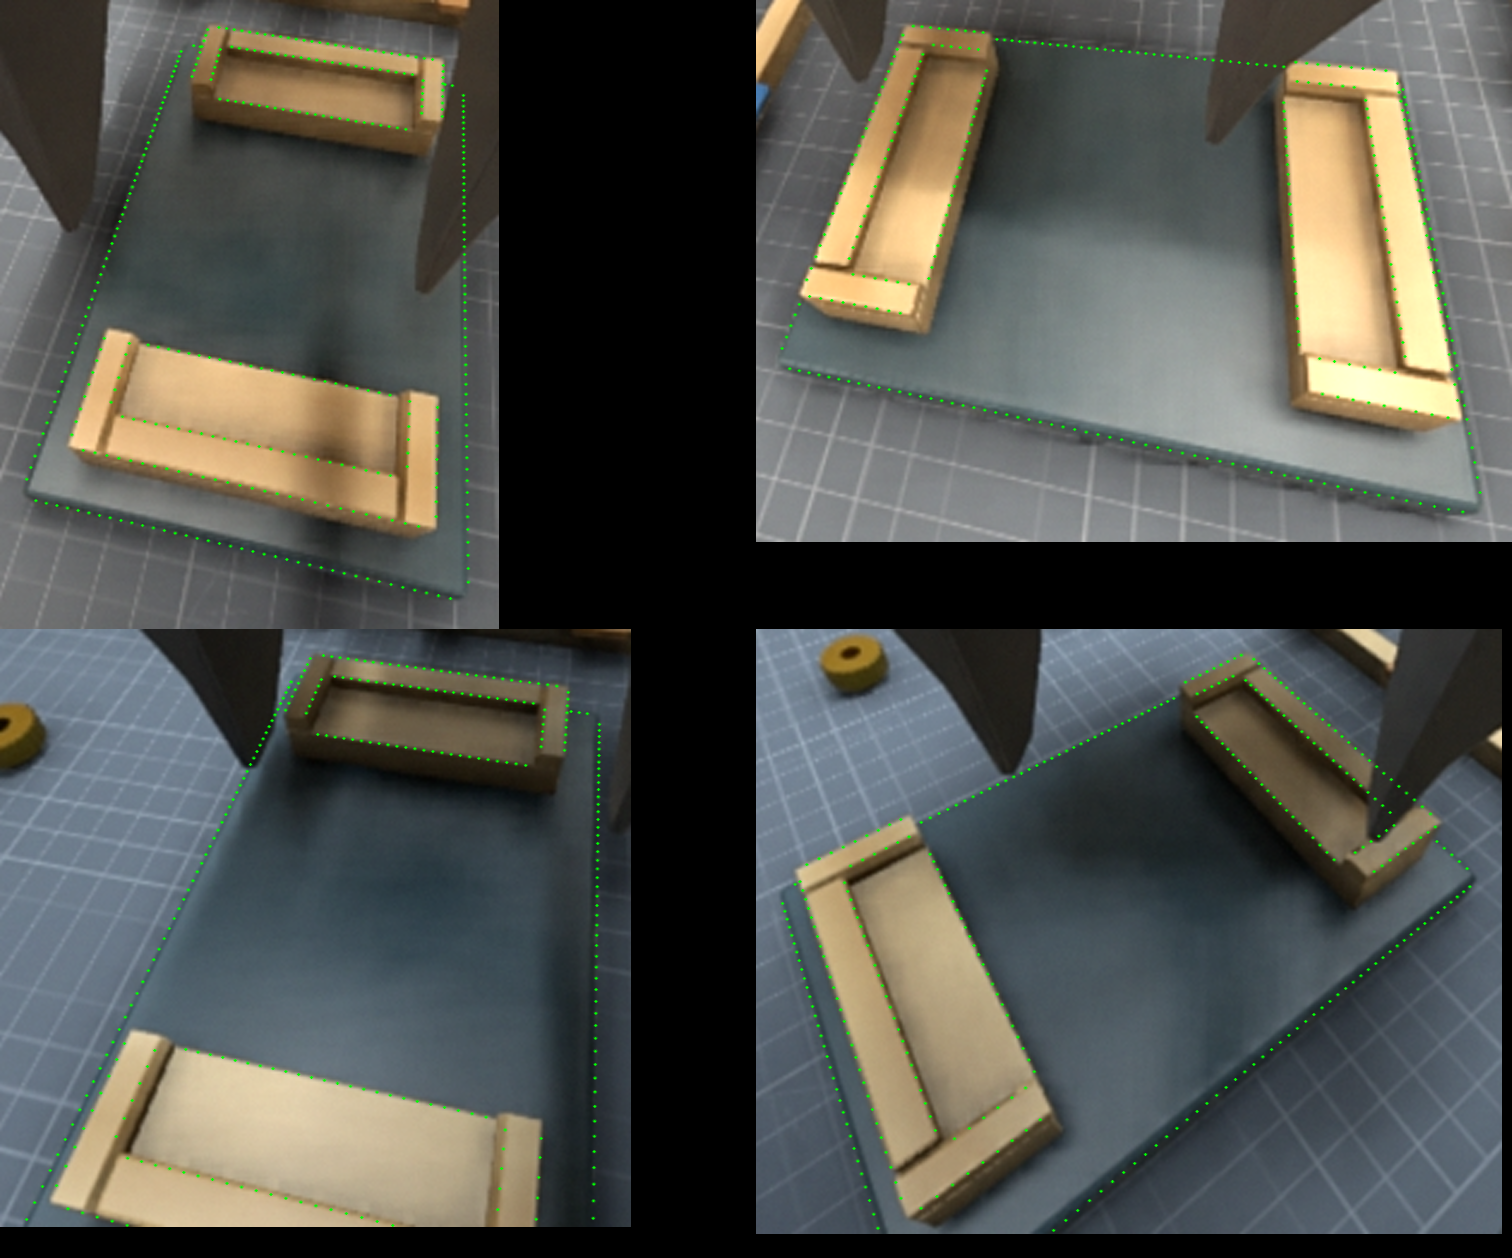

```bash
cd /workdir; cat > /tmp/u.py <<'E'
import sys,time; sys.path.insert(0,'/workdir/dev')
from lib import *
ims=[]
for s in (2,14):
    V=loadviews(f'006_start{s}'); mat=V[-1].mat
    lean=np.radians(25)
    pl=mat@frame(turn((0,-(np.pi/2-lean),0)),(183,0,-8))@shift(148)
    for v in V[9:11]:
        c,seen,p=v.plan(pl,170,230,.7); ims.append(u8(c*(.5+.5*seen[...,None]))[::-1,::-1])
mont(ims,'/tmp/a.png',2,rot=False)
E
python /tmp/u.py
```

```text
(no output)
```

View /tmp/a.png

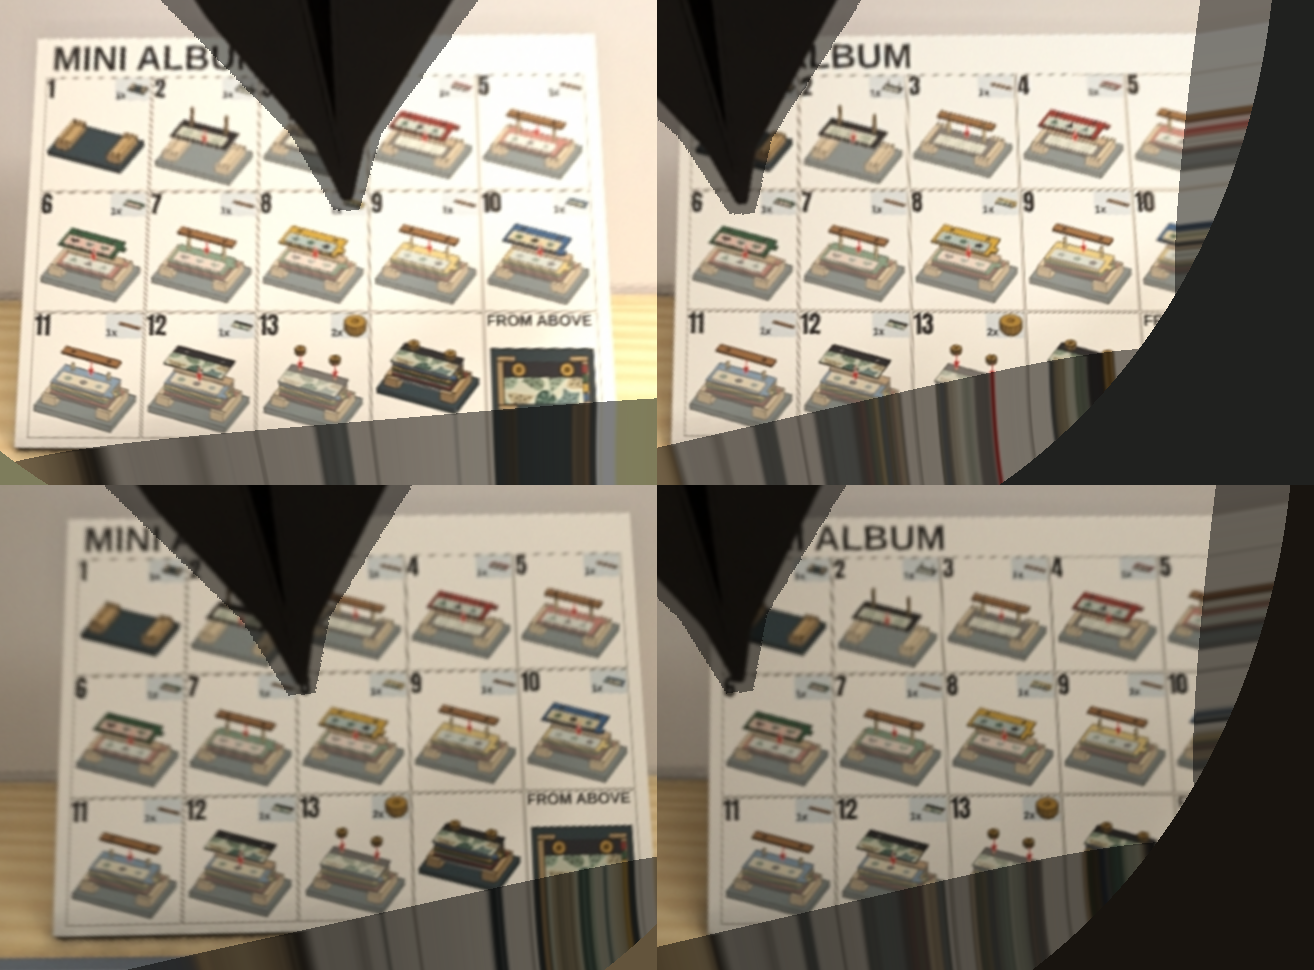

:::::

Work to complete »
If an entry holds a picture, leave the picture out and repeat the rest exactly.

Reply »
```bash
cd /workdir; cat > /tmp/u.py <<'E'
import sys,time; sys.path.insert(0,'/workdir/dev')
from lib import *
ims=[]
for s in (2,14):
    V=loadviews(f'006_start{s}'); mat=V[-1].mat
    lean=np.radians(25)
    pl=mat@frame(turn((0,-(np.pi/2-lean),0)),(183,0,-8))@shift(148)
    for v in V[9:11]:
        c,seen,p=v.plan(pl,170,230,.7); ims.append(u8(c*(.5+.5*seen[...,None]))[::-1,::-1])
mont(ims,'/tmp/a.png',2,rot=False)
E
python /tmp/u.py
```

```text
(no output)
```

View /tmp/a.png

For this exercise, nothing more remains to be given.